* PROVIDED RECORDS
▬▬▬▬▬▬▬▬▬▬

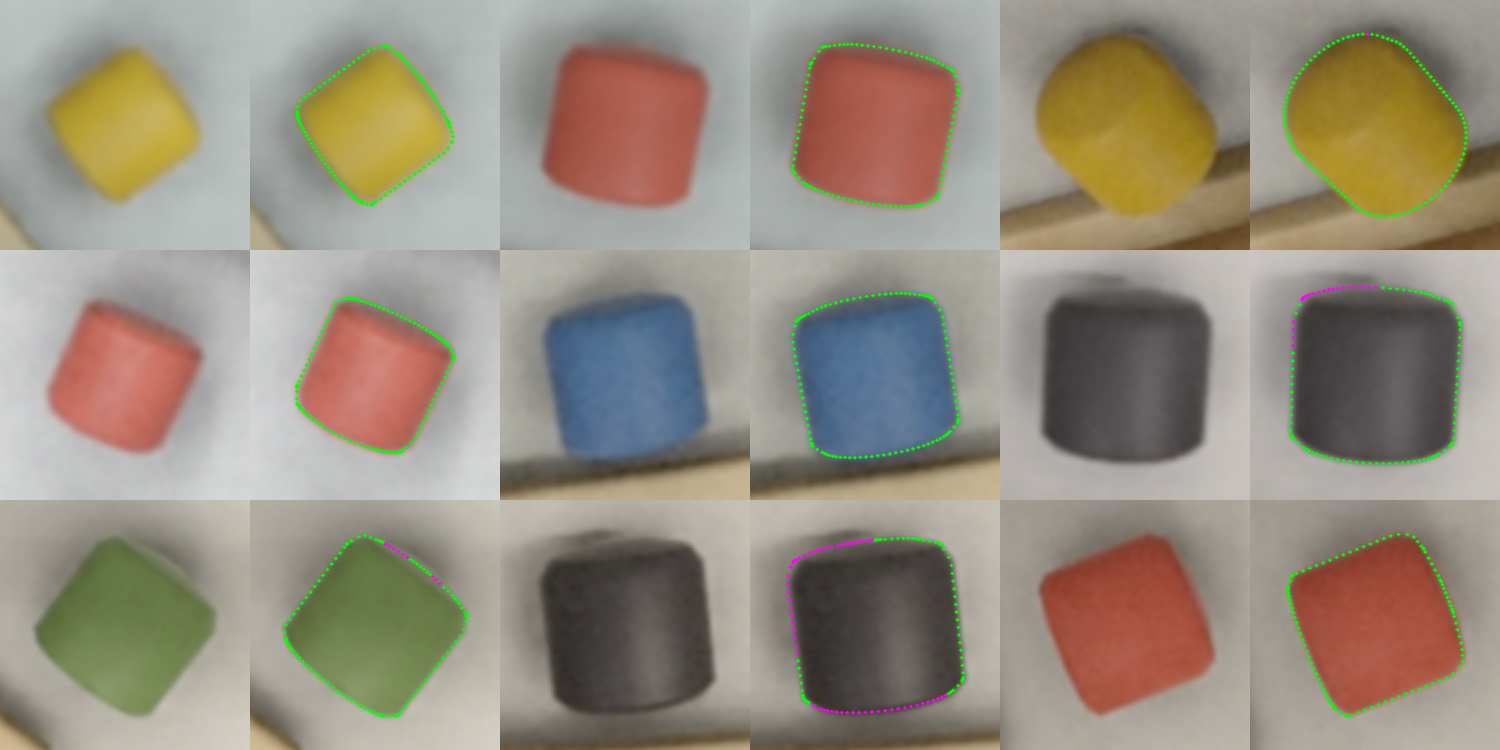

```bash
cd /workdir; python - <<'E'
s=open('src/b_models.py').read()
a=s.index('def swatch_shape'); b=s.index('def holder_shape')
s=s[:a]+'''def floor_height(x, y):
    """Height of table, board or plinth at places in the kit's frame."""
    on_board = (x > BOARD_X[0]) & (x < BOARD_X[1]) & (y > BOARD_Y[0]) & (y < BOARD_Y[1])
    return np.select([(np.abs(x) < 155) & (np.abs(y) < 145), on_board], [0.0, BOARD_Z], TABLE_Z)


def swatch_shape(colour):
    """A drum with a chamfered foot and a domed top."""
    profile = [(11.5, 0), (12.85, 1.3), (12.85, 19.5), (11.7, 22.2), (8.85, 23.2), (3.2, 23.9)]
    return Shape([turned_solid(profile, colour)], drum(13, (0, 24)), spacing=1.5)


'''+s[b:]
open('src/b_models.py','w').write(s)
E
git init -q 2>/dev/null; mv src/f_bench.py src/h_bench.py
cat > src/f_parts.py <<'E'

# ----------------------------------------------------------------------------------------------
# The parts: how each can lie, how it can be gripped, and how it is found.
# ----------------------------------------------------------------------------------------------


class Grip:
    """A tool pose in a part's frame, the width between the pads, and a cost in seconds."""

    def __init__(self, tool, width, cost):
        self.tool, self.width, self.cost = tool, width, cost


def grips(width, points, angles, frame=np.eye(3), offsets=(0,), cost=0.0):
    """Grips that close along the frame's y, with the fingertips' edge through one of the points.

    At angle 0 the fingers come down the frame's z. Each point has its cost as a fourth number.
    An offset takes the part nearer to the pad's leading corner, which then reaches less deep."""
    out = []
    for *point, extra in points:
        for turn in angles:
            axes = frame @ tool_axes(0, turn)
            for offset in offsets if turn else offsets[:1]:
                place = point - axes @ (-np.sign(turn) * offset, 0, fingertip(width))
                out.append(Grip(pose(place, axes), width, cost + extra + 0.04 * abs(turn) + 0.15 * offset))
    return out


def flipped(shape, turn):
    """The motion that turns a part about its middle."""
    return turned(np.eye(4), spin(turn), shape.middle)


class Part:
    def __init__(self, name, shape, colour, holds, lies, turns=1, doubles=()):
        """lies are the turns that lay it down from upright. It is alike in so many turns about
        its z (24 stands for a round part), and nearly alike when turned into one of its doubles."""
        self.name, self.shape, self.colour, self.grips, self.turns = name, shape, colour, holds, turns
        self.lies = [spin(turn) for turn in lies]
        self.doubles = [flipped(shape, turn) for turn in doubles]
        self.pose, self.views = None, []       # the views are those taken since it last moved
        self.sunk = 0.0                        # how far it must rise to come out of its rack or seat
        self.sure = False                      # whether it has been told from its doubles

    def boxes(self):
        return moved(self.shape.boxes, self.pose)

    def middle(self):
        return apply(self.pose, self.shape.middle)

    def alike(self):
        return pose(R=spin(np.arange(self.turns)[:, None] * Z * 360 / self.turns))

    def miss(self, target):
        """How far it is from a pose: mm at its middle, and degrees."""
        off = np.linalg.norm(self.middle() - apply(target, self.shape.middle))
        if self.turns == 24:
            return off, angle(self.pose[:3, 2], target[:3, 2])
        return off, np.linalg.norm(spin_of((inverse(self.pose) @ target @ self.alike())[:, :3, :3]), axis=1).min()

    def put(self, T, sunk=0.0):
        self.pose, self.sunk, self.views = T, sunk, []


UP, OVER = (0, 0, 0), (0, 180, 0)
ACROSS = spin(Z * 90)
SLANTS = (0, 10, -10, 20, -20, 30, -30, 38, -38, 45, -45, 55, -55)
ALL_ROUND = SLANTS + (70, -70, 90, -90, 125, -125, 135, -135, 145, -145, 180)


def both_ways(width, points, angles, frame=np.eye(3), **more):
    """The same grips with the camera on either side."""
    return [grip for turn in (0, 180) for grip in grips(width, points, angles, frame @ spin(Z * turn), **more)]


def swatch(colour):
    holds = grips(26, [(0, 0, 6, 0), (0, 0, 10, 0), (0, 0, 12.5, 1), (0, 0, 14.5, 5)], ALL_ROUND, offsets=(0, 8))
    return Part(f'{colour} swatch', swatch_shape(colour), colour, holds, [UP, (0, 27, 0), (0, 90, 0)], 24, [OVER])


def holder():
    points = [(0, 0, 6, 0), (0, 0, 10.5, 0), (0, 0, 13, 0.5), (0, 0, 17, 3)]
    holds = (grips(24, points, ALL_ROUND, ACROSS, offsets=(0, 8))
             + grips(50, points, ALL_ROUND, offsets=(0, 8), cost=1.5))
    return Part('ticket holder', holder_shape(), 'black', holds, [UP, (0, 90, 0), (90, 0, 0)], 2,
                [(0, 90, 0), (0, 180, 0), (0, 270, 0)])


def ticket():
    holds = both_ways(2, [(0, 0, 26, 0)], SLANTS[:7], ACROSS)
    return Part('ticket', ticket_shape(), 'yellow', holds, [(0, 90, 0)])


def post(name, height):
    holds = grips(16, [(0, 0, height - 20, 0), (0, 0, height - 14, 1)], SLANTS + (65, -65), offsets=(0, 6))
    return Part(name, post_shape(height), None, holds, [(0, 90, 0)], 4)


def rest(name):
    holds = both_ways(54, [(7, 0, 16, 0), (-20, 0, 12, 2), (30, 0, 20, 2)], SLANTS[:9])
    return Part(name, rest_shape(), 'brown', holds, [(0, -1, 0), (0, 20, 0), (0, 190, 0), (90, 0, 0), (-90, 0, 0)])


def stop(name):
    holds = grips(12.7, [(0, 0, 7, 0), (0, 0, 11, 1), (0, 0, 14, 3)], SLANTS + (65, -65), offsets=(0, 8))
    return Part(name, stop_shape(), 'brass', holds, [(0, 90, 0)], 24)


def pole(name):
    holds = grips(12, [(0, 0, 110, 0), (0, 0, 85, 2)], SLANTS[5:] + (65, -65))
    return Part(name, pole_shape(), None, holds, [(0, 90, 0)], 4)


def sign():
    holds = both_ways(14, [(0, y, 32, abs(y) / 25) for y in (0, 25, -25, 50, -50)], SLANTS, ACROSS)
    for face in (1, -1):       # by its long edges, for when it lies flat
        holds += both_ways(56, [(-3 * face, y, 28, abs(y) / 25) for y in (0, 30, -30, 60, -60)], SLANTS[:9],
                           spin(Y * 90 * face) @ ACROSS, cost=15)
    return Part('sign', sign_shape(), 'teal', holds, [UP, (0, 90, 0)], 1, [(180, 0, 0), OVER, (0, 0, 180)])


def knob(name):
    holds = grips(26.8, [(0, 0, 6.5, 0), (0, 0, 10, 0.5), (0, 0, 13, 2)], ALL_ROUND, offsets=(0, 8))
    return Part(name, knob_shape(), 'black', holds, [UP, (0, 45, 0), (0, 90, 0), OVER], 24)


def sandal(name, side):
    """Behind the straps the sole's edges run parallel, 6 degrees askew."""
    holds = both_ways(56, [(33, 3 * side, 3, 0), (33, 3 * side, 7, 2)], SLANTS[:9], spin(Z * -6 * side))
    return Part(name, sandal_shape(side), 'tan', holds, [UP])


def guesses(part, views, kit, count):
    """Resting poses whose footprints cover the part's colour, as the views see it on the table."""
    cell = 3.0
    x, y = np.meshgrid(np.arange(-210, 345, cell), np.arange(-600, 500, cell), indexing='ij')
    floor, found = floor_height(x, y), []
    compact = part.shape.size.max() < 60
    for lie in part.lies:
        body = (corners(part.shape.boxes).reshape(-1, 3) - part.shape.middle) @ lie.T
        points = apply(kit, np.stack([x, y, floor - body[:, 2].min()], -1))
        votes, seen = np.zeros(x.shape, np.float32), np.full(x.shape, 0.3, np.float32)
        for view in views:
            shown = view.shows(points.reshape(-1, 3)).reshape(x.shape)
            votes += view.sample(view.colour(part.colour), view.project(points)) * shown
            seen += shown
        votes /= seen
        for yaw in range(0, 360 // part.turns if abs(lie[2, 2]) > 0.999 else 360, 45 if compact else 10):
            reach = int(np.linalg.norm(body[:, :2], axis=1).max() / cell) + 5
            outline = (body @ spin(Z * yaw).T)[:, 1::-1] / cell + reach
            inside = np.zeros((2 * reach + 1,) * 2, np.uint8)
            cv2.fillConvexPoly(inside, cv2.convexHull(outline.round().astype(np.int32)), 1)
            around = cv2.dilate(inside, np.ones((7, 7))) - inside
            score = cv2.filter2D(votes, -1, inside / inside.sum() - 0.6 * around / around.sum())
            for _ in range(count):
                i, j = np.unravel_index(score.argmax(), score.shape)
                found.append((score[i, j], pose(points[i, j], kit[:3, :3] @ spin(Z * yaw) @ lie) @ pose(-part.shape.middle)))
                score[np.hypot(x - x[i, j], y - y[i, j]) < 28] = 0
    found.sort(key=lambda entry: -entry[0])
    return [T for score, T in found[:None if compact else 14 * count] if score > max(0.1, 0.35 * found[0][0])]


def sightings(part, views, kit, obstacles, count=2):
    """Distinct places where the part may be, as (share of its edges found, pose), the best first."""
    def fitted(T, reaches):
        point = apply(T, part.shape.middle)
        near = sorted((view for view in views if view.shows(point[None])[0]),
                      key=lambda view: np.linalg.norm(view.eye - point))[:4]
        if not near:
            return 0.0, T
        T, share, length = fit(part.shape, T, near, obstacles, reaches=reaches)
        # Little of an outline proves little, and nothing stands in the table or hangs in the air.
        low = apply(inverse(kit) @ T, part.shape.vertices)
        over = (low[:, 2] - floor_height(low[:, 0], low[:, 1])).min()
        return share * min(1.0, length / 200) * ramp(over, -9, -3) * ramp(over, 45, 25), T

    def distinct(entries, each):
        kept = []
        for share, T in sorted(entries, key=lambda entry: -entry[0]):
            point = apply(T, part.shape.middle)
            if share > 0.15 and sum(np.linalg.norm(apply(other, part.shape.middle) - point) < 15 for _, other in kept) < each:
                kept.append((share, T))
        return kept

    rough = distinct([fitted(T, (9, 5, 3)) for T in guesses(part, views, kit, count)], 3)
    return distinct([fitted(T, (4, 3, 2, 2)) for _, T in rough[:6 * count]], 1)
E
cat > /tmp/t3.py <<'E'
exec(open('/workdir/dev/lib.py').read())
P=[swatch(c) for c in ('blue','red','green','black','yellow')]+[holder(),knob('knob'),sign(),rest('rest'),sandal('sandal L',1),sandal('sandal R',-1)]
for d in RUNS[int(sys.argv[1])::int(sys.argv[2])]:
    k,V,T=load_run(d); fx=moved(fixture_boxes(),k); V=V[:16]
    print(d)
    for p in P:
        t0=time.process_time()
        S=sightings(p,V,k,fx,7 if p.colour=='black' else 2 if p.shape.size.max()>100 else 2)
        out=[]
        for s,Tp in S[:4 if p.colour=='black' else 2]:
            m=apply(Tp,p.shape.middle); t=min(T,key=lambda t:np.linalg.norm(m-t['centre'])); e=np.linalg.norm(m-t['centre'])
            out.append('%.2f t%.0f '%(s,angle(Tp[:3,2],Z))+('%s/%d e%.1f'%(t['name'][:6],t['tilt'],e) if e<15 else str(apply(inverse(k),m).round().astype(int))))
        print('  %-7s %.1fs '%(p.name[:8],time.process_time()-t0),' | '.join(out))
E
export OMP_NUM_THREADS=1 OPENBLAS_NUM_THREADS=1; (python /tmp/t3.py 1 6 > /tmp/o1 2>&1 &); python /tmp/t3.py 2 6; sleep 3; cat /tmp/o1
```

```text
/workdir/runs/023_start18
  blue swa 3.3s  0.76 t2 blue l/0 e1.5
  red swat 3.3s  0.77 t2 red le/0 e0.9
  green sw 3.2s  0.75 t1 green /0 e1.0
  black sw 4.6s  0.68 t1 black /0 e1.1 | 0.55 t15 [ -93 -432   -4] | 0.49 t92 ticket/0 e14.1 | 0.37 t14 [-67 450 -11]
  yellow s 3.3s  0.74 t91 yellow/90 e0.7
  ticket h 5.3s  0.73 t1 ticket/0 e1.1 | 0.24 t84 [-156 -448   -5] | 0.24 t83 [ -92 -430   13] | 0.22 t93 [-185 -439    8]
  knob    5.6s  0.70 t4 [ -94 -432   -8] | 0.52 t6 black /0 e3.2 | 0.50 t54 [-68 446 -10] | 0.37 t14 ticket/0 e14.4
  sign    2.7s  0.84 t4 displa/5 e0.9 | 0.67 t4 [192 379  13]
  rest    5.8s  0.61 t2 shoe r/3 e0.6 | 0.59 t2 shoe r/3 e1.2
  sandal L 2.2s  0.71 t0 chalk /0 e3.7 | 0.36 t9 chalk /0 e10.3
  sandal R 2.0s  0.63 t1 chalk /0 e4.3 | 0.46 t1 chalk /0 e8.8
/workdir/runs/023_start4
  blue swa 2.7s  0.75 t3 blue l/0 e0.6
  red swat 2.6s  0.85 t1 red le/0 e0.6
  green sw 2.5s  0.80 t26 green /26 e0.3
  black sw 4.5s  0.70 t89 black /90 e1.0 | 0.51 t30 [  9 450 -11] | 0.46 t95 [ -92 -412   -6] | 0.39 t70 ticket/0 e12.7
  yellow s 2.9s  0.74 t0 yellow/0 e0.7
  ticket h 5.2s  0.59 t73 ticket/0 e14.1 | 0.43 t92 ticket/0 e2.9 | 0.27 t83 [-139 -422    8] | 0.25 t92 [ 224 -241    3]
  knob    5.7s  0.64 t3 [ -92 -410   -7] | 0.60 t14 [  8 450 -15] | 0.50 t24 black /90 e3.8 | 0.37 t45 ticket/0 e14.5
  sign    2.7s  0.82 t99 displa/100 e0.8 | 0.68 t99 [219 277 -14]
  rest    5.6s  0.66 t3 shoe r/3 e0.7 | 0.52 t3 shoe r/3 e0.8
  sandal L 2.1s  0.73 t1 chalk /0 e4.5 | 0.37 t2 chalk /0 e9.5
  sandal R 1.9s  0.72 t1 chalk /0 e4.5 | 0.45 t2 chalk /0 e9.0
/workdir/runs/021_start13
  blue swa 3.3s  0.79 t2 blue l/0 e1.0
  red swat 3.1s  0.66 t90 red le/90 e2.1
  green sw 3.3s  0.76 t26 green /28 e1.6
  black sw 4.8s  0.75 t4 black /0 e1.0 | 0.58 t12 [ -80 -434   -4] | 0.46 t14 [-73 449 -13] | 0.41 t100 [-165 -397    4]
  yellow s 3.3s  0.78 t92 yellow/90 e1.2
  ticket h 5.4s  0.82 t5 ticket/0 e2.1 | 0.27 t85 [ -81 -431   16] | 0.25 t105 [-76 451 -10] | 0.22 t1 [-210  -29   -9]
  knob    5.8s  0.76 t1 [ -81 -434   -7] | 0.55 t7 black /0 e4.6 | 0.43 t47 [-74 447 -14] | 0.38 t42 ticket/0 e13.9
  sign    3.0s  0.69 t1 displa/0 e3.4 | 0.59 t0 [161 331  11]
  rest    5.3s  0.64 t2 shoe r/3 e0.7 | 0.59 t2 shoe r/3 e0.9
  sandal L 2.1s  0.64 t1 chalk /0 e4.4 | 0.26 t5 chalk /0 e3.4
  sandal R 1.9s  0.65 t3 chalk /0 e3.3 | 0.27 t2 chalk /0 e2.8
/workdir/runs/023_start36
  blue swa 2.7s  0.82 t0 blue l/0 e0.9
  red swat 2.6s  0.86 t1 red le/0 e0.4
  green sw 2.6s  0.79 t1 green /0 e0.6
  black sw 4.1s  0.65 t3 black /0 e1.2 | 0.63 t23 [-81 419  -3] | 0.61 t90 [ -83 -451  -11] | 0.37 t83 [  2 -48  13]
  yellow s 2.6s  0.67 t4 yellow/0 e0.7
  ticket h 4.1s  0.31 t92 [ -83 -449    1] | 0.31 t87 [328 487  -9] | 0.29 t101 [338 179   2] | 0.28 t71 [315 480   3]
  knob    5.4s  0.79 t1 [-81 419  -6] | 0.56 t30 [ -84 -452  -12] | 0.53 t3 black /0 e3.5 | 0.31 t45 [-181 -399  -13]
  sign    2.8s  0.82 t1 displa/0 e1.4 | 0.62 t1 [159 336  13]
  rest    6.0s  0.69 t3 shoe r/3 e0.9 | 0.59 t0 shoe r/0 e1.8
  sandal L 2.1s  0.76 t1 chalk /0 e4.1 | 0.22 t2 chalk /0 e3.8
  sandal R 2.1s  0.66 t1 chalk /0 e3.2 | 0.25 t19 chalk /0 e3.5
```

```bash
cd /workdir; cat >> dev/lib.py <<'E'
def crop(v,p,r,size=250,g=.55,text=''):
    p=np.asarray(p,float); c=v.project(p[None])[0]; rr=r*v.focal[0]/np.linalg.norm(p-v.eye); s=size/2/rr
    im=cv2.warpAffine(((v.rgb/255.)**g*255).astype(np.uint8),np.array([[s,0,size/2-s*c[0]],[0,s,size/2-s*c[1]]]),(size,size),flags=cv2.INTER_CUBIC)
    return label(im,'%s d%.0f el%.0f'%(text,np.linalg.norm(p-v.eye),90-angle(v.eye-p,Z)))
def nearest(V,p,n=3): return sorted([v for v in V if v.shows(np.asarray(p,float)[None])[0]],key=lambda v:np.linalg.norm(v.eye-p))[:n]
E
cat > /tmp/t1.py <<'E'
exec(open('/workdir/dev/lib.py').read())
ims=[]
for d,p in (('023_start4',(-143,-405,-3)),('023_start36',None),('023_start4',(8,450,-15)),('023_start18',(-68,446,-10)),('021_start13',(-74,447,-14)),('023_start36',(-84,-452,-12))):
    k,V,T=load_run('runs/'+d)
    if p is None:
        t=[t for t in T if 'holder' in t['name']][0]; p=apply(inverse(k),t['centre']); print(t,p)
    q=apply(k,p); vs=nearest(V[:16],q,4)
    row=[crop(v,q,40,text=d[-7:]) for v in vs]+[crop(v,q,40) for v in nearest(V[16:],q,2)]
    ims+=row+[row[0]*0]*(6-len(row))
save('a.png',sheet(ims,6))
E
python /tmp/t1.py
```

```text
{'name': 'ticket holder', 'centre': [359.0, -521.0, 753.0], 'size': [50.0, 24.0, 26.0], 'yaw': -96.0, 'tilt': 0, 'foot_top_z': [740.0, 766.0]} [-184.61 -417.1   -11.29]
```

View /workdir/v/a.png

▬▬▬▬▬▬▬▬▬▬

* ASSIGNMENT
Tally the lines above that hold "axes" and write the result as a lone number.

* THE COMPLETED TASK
3